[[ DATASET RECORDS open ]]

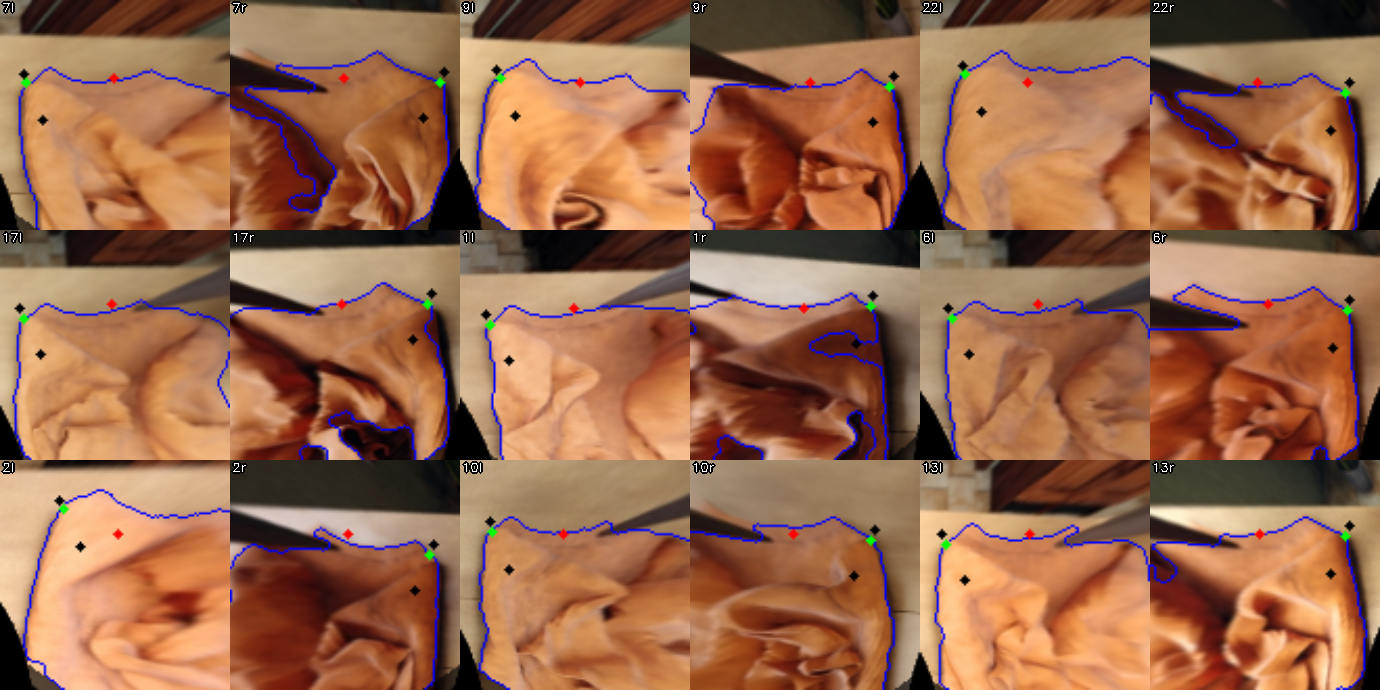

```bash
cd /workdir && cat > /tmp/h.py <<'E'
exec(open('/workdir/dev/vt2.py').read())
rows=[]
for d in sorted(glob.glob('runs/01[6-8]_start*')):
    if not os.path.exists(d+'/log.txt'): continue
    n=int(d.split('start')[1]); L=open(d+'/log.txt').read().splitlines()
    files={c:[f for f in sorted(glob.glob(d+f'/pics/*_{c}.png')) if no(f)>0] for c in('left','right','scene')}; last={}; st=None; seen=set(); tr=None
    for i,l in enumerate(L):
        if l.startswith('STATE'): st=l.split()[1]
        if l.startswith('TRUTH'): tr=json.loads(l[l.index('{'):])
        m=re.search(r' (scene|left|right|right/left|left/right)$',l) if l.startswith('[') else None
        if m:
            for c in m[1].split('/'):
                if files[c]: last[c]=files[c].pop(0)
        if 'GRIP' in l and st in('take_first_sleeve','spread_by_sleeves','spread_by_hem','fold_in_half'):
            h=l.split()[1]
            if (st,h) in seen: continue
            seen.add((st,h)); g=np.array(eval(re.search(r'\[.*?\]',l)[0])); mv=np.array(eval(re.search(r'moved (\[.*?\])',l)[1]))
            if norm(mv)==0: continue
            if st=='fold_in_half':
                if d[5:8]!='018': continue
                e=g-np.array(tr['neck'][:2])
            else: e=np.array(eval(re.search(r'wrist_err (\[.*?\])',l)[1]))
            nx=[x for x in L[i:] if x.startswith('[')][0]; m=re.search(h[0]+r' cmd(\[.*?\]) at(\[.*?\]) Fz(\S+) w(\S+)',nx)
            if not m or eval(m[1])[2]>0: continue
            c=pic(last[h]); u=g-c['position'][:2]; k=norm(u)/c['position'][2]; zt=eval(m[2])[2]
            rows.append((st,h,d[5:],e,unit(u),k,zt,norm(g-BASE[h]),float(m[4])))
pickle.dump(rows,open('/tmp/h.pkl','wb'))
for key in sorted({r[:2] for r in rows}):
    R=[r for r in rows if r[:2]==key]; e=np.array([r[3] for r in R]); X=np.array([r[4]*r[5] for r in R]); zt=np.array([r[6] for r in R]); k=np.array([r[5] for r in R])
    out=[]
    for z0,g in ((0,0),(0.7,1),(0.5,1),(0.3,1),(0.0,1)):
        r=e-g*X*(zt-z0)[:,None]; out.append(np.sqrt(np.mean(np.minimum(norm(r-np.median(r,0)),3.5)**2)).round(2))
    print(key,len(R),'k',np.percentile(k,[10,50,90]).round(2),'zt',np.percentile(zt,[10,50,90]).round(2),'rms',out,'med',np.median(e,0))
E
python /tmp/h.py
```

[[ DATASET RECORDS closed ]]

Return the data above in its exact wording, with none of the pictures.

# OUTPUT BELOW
```bash
cd /workdir && cat > /tmp/h.py <<'E'
exec(open('/workdir/dev/vt2.py').read())
rows=[]
for d in sorted(glob.glob('runs/01[6-8]_start*')):
    if not os.path.exists(d+'/log.txt'): continue
    n=int(d.split('start')[1]); L=open(d+'/log.txt').read().splitlines()
    files={c:[f for f in sorted(glob.glob(d+f'/pics/*_{c}.png')) if no(f)>0] for c in('left','right','scene')}; last={}; st=None; seen=set(); tr=None
    for i,l in enumerate(L):
        if l.startswith('STATE'): st=l.split()[1]
        if l.startswith('TRUTH'): tr=json.loads(l[l.index('{'):])
        m=re.search(r' (scene|left|right|right/left|left/right)$',l) if l.startswith('[') else None
        if m:
            for c in m[1].split('/'):
                if files[c]: last[c]=files[c].pop(0)
        if 'GRIP' in l and st in('take_first_sleeve','spread_by_sleeves','spread_by_hem','fold_in_half'):
            h=l.split()[1]
            if (st,h) in seen: continue
            seen.add((st,h)); g=np.array(eval(re.search(r'\[.*?\]',l)[0])); mv=np.array(eval(re.search(r'moved (\[.*?\])',l)[1]))
            if norm(mv)==0: continue
            if st=='fold_in_half':
                if d[5:8]!='018': continue
                e=g-np.array(tr['neck'][:2])
            else: e=np.array(eval(re.search(r'wrist_err (\[.*?\])',l)[1]))
            nx=[x for x in L[i:] if x.startswith('[')][0]; m=re.search(h[0]+r' cmd(\[.*?\]) at(\[.*?\]) Fz(\S+) w(\S+)',nx)
            if not m or eval(m[1])[2]>0: continue
            c=pic(last[h]); u=g-c['position'][:2]; k=norm(u)/c['position'][2]; zt=eval(m[2])[2]
            rows.append((st,h,d[5:],e,unit(u),k,zt,norm(g-BASE[h]),float(m[4])))
pickle.dump(rows,open('/tmp/h.pkl','wb'))
for key in sorted({r[:2] for r in rows}):
    R=[r for r in rows if r[:2]==key]; e=np.array([r[3] for r in R]); X=np.array([r[4]*r[5] for r in R]); zt=np.array([r[6] for r in R]); k=np.array([r[5] for r in R])
    out=[]
    for z0,g in ((0,0),(0.7,1),(0.5,1),(0.3,1),(0.0,1)):
        r=e-g*X*(zt-z0)[:,None]; out.append(np.sqrt(np.mean(np.minimum(norm(r-np.median(r,0)),3.5)**2)).round(2))
    print(key,len(R),'k',np.percentile(k,[10,50,90]).round(2),'zt',np.percentile(zt,[10,50,90]).round(2),'rms',out,'med',np.median(e,0))
E
python /tmp/h.py
```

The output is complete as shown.